MMPs serve key roles during tumor metastasis by degrading multiple proteins in the extracellular matrix (14). Upregulated MMP expression in glioma can directly or indirectly degrade the extracellular matrix and basement membrane, which results in glioma invasion and peripheral tumor tissue edema (14). Consequently, MMPs are regarded as biomarkers of glioma progression (15). In addition, they can promote the structural rigidity, motility and proliferation of glioma cells (15). MMP inhibitors can suppress C6 glioma cell invasion in an optic nerve explant. Furthermore, MMP-2 and MMP-9 secreted by BT5C rat glioma cells can destroy cultured brain tissue. In addition, research in vitro suggests that MMPs secreted by glioma cells can decompose extracellular matrix proteins (14). Additionally, MMPs can promote tumor cell invasion into normal brain tissue, and enhance glioma invasion (14). In the present study, an MMP-9 inhibitor reduced the effects of miR-34a downregulation in glioma cells. Yang et al (16) indicated that miR-34a inhibits cell migration and invasion of esophageal squamous cell carcinoma by targeting MMP-2/MMP-9/fibronectin type III domain-containing protein 3B.

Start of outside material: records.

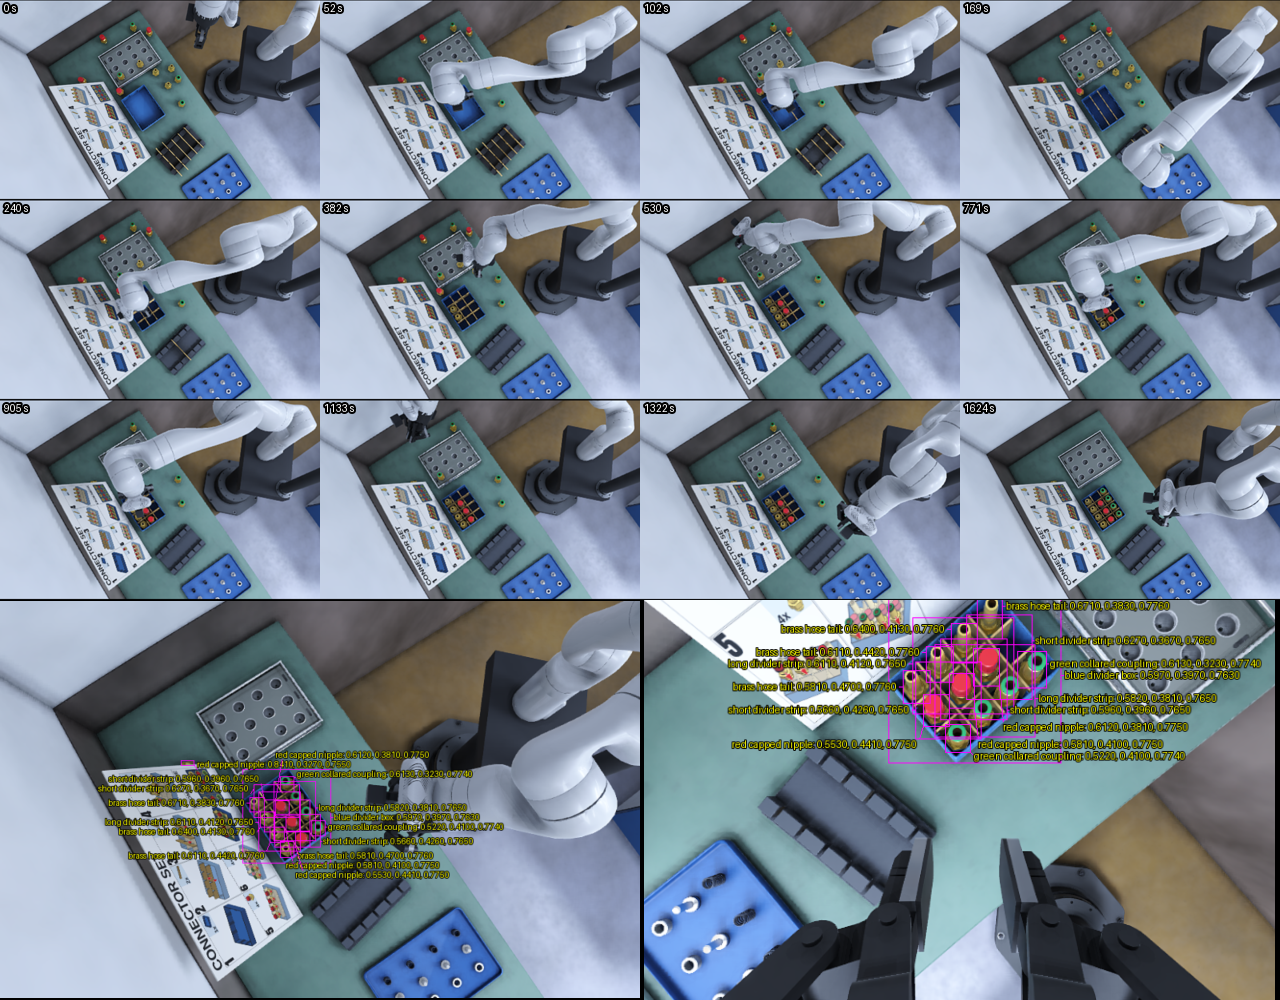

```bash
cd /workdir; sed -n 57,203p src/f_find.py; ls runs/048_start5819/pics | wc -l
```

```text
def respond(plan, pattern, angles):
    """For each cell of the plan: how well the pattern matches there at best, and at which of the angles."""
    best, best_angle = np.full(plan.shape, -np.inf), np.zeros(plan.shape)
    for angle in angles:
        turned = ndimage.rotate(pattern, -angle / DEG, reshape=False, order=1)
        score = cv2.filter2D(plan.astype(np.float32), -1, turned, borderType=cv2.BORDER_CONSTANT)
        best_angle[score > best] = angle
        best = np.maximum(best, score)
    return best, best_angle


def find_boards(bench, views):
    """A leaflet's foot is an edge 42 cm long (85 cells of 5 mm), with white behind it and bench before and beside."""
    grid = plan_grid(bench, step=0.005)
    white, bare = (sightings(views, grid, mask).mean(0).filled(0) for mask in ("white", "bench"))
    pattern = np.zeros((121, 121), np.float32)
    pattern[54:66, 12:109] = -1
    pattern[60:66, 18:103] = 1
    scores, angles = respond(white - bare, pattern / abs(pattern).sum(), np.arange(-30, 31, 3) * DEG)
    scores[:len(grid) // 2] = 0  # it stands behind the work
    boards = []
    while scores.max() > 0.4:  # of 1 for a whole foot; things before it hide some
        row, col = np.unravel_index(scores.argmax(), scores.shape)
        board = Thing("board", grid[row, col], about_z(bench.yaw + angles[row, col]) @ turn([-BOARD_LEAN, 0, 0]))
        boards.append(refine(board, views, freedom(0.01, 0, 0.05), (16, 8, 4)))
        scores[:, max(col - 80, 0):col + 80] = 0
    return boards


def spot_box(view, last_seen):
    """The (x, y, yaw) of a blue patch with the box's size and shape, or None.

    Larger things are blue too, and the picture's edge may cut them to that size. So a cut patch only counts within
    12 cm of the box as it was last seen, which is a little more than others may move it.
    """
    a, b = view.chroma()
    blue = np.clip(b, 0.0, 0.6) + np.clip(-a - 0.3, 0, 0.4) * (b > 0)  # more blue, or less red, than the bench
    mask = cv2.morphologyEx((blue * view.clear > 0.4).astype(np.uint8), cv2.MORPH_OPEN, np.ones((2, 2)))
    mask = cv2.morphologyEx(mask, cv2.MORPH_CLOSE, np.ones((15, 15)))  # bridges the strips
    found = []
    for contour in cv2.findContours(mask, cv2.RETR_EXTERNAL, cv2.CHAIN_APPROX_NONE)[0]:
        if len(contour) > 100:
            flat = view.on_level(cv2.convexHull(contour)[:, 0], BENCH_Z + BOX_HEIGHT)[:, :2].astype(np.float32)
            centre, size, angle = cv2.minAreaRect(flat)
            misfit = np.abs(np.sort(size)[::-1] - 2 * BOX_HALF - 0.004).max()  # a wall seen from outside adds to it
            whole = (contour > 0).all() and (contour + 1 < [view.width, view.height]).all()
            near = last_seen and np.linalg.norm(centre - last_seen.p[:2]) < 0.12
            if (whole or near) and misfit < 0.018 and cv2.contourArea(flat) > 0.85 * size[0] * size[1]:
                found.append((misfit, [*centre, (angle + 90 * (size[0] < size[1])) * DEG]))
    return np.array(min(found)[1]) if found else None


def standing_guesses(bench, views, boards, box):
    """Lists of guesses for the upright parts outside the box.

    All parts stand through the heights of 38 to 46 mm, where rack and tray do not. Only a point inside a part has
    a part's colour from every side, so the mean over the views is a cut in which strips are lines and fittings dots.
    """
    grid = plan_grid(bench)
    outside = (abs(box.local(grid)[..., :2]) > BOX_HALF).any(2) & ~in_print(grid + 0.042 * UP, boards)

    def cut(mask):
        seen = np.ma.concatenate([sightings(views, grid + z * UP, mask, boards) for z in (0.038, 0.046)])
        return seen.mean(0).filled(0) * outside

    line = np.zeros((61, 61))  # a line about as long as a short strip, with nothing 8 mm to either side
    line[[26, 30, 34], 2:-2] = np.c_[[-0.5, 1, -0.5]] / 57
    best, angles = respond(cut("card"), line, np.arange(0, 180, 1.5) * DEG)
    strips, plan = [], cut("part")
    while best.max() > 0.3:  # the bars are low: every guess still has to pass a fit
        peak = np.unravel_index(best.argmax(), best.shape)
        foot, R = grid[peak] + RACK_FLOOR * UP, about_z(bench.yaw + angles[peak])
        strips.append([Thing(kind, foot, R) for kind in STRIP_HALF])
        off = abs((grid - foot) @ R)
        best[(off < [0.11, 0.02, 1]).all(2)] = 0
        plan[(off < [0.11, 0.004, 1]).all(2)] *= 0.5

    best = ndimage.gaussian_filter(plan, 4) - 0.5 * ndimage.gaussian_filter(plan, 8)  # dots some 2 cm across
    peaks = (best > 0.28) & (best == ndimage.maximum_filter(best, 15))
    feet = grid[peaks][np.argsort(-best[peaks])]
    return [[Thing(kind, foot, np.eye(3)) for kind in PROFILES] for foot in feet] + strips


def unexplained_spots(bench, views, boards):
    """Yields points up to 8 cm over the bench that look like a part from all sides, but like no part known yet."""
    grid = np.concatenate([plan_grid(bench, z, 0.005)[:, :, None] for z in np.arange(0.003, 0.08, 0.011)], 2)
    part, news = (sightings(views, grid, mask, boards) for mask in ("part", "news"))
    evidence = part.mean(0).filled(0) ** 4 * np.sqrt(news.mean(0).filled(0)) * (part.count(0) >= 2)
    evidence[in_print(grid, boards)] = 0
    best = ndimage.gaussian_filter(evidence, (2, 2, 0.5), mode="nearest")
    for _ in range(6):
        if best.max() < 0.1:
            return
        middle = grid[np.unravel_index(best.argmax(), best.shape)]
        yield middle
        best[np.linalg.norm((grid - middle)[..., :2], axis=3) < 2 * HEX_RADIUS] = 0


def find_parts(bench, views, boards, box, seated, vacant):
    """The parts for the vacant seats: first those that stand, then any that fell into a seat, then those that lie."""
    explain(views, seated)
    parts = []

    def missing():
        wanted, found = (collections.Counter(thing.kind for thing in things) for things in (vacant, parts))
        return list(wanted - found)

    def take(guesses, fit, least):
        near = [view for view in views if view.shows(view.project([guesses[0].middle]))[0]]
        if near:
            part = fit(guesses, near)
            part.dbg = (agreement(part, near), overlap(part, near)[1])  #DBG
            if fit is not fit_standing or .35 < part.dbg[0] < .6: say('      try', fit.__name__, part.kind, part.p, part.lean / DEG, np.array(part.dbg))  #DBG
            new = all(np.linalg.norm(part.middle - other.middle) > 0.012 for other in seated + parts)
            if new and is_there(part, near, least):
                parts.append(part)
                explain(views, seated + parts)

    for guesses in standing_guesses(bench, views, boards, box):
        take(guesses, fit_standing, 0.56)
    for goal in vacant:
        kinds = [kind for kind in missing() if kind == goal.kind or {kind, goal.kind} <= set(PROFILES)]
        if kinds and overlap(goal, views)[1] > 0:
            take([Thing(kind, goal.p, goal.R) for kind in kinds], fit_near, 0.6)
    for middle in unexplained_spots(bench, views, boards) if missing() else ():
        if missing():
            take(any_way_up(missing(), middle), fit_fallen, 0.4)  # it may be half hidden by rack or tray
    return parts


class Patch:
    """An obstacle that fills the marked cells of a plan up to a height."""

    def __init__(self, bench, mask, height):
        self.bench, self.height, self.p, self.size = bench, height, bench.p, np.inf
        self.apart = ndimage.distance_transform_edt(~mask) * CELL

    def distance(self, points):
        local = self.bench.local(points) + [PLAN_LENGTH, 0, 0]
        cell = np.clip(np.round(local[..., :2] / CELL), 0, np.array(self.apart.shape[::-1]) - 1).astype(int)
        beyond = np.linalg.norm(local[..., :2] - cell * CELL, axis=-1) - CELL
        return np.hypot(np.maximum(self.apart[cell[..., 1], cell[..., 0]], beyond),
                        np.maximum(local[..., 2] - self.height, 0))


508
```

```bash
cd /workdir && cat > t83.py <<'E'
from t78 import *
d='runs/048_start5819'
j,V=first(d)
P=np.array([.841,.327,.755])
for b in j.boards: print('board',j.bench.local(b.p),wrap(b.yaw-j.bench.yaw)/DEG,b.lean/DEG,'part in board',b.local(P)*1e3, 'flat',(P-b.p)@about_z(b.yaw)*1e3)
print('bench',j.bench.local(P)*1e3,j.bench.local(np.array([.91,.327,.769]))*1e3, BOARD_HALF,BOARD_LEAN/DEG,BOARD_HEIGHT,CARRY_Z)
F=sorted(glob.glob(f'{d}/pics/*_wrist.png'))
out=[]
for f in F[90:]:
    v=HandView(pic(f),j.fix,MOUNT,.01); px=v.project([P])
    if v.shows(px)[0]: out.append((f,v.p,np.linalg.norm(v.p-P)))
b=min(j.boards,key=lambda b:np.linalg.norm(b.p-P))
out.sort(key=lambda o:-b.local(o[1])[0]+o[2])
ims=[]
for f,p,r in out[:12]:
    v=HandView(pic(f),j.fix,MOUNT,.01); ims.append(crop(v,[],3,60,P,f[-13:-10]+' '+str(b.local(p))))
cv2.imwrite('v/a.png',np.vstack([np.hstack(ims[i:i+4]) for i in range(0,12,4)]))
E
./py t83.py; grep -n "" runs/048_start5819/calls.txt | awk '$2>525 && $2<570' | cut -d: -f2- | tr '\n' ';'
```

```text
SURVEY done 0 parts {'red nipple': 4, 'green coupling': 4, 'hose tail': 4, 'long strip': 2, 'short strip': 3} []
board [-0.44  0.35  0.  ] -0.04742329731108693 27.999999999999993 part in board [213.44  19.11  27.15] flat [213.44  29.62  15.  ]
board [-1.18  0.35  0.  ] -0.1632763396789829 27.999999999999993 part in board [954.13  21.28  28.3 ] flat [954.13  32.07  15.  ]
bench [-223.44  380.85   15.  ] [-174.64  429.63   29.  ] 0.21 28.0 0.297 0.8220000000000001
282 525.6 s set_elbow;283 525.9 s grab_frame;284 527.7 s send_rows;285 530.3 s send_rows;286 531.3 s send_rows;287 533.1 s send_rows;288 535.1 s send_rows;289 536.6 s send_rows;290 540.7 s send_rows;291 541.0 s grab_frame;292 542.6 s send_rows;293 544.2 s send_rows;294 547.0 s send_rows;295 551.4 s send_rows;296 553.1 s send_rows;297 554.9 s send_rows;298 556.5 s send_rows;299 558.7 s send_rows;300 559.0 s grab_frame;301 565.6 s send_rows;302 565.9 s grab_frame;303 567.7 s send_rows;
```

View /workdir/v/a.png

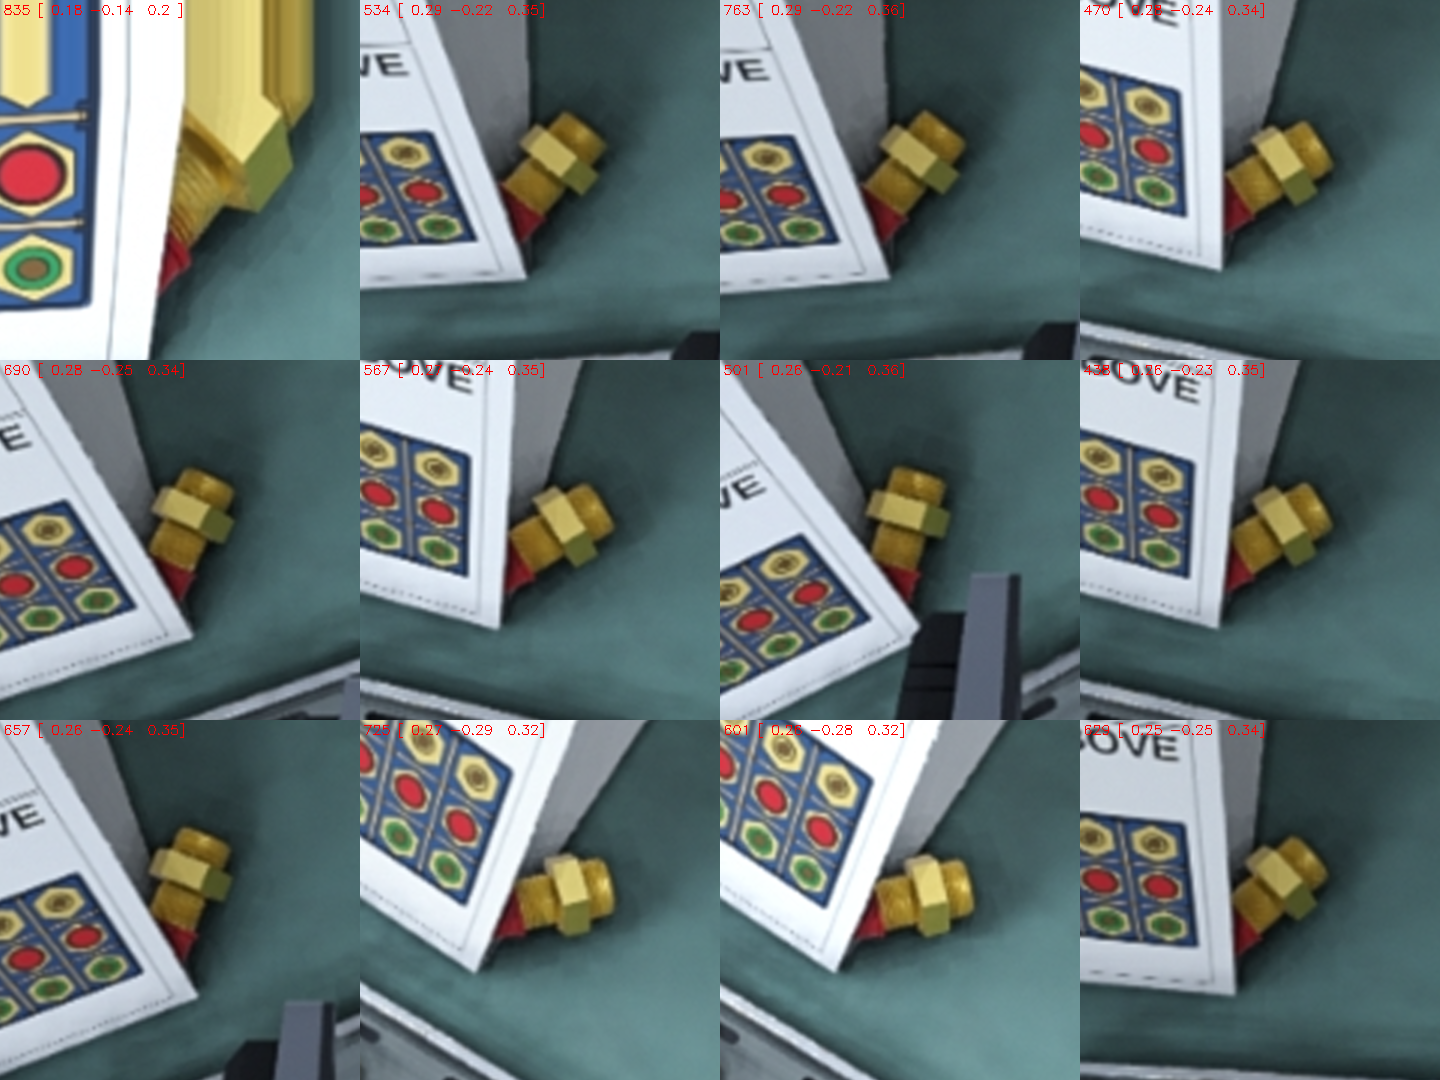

In conclusion, the present study demonstrated that MMP-9 expression was increased and miR-34a was suppressed in patients with glioma. The downregulation of miR-34a promoted cell growth and migration, and inhibited apoptosis in glioma cells by activation of MMP-9; thus enhancing the expression of miR-34a may be a novel strategy to suppress the progression of glioma.
Acknowledgements
Not applicable.
Funding
The present study was supported by funds from the Education Department of Jilin Province (grant no. JJKH20170056KJ).
Availability of data and materials
The analyzed data sets generated during the study are available from the corresponding author on reasonable request.
Authors' contributions
JP designed the study. XW, XC, LS, XB, HH and LC performed the experiments. JP and XW analyzed the data. JP wrote the manuscript.
Ethics approval and consent to participate
The present study was approved by the Ethics Committee of Affiliated Hospital of Beihua University. The study was performed in accordance with the regulations of the Institutional Review Board of Affiliated Hospital of Beihua University. Written informed consent was obtained prior to surgery from all enrolled patients.
Patient consent for publication
Written informed consent was obtained prior to surgery from all enrolled patients.
Competing interests
The authors declare they have no competing interests.